Joe Biden’s Inaugural Address calling for unity was extravagantly praised by the news media. Were they empty words of convenience? We shall see. The first clue will be whether Democrats allow the “snap impeachment” of President Trump to continue to become the unconstitutional spite trial of citizen Donald Trump. That just might be considered divisive. The likelihood is getting stronger even as the mainstream media is reporting that the siege of the Capitol had been planned in advance, so claiming that Trump “incited a riot” is false on its face….but this is what happens when the objective is just to accuse someone without bothering to wait for a thorough investigation.

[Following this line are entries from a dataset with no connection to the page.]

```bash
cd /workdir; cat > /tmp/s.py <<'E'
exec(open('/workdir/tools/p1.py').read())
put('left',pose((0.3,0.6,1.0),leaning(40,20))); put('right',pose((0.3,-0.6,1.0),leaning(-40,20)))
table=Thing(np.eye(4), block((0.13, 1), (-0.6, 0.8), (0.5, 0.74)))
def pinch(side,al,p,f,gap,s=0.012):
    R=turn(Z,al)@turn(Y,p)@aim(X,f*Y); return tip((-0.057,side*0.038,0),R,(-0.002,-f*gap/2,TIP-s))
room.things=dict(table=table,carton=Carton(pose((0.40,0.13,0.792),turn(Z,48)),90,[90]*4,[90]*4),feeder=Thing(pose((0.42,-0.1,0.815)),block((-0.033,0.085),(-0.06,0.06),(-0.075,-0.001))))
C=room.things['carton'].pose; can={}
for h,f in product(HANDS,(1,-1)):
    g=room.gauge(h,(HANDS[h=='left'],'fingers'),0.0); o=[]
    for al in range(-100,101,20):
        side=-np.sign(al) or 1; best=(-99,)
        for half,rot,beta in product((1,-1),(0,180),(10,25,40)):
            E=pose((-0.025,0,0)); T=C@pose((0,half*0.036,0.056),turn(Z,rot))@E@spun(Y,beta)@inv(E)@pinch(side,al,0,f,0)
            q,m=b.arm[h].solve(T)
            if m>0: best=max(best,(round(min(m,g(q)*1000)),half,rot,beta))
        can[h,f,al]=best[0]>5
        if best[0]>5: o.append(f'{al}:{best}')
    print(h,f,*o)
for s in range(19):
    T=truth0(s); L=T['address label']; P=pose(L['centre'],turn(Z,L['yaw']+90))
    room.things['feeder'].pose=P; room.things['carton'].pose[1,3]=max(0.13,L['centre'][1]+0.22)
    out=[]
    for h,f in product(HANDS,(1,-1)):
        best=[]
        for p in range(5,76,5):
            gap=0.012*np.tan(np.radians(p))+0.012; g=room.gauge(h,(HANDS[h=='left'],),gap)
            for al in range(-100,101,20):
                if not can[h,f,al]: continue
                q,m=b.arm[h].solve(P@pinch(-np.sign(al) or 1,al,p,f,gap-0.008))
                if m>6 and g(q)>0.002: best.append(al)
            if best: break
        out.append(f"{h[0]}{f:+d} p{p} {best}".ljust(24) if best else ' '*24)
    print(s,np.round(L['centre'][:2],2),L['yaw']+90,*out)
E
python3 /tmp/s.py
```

Also working against “unity”—totalitarian regimes love unity; in fact, they insist on it—is the certainty that the mainstream news media will now constantly be parading its despicable double standards before the public daily. Seldom has blogger Ann Althouse, a moderate liberal who found herself defending a President she disliked almost as much as I did over the last four years, duplicated my thoughts more exactly than she did yesterday when she wrote in part,

I’m not watching the TV, not thinking about the inauguration. I’m uninterested in hearing analysis of the speeches, the poetry, the song-belting, the executive orders, the race-and-sex firsts. Bored by social media posts about how happy this or that person I follow happens to be about all those things. …The main reason I am averting my eyes is that I don’t want exposure to all the favorable, flattering media. The media were so awful to Trump, whatever he did. The sudden shift to bathing Biden in sunlight just feels so wrong to me. It seems sappy and patronizing. But I hope Biden does well, and I’ll be giving him a chance.”

Which is more than 99% of the AUC did with President Trump.